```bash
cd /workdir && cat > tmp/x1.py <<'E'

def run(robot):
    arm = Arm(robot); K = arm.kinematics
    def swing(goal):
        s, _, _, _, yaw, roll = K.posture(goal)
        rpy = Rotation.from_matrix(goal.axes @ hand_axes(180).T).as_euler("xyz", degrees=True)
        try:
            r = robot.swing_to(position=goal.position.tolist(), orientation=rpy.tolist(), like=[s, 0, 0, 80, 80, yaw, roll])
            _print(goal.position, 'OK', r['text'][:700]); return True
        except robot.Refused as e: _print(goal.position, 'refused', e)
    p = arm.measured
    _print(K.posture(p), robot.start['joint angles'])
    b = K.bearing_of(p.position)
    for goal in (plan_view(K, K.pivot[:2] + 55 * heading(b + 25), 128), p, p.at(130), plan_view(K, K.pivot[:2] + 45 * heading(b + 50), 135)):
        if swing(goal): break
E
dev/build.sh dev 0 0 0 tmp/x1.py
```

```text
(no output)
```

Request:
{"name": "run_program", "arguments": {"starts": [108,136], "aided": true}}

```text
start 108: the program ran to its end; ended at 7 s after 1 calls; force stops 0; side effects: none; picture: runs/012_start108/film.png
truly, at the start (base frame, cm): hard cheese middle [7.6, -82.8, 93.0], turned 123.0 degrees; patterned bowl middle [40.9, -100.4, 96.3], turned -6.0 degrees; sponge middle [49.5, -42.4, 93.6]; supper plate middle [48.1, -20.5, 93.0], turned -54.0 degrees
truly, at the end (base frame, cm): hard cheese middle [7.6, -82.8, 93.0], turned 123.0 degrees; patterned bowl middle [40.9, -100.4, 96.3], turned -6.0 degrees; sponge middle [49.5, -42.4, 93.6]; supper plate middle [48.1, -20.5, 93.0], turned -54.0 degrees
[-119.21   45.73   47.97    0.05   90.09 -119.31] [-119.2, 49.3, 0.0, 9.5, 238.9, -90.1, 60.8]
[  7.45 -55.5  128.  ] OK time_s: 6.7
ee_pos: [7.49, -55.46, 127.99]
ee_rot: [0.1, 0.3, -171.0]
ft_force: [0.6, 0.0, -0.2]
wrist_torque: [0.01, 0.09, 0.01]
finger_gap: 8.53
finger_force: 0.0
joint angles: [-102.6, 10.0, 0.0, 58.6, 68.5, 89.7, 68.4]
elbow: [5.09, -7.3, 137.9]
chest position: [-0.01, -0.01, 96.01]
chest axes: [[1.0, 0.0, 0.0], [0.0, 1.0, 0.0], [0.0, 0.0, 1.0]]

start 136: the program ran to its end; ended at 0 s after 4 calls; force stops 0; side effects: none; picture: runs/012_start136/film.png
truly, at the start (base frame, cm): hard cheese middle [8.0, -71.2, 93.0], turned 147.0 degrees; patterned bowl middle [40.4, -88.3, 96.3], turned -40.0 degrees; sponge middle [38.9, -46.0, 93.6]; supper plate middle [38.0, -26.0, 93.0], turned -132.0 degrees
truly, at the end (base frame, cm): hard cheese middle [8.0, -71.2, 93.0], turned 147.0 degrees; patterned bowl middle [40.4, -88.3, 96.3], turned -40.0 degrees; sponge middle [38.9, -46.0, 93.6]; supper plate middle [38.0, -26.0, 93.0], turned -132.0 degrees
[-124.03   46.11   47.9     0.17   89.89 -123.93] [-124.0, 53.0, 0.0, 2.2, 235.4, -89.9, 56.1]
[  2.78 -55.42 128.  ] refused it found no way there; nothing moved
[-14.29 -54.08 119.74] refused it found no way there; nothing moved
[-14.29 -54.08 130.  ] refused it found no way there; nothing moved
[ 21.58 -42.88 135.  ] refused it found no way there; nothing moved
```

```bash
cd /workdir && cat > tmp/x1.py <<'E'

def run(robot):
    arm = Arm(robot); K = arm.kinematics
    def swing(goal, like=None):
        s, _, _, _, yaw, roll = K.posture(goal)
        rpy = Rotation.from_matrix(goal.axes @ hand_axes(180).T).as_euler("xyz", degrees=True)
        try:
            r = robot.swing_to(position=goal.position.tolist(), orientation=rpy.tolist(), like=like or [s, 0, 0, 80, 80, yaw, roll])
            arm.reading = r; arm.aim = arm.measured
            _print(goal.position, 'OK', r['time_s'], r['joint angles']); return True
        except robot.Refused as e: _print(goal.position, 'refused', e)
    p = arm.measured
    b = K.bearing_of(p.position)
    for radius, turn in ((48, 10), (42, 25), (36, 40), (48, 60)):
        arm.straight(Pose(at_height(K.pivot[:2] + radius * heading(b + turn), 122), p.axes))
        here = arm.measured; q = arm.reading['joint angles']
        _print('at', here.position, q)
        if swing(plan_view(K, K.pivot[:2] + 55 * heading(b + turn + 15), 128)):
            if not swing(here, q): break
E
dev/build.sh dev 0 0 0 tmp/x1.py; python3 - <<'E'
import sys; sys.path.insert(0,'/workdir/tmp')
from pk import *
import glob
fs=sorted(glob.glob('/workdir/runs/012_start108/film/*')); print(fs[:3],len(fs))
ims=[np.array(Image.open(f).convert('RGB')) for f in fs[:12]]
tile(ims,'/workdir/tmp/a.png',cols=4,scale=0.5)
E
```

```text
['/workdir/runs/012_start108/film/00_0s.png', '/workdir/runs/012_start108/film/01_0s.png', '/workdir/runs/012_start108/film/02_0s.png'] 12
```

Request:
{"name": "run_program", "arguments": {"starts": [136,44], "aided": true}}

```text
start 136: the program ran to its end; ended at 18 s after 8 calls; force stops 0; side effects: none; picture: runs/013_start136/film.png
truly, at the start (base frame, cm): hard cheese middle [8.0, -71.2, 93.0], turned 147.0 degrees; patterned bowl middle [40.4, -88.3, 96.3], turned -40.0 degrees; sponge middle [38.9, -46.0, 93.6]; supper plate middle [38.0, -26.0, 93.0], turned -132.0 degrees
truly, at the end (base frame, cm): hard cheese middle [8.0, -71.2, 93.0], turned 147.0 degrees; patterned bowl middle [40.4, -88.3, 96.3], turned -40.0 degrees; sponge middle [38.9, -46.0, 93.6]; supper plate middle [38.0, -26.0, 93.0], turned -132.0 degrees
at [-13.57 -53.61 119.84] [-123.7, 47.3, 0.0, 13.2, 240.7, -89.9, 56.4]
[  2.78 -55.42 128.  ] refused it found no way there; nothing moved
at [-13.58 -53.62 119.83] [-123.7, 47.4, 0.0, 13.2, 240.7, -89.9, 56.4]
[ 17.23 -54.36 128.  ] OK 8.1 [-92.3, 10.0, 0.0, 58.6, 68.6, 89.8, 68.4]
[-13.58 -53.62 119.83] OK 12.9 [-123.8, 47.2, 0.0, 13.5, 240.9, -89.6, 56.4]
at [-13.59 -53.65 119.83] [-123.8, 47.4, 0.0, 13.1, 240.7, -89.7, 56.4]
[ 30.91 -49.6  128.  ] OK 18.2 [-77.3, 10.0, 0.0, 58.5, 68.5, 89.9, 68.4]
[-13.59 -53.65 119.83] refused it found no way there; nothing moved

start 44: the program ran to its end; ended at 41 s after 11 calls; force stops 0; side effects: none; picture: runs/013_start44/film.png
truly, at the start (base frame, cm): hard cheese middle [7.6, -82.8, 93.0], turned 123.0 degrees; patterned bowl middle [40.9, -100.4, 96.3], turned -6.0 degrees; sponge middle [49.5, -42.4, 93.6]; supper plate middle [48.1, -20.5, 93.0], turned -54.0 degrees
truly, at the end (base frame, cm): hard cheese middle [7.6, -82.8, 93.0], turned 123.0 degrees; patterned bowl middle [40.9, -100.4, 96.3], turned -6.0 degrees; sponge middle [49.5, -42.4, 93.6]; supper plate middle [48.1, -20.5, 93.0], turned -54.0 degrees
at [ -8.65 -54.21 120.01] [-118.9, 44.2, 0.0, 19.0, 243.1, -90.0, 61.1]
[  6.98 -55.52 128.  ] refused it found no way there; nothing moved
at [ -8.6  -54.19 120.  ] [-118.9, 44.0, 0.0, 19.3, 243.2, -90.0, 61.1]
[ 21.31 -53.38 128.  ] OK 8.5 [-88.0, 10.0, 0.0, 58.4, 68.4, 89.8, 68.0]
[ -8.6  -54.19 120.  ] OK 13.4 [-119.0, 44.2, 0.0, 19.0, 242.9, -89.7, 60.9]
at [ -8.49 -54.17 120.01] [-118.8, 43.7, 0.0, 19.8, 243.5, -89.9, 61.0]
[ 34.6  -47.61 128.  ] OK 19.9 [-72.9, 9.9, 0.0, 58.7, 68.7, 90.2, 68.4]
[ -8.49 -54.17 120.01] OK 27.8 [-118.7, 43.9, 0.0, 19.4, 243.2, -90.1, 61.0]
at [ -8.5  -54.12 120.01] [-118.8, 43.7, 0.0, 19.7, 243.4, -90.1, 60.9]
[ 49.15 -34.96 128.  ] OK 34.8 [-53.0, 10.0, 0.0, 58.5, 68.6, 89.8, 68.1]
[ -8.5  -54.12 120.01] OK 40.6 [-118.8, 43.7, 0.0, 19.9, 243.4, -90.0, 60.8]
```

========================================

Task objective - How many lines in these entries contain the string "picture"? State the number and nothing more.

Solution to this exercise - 4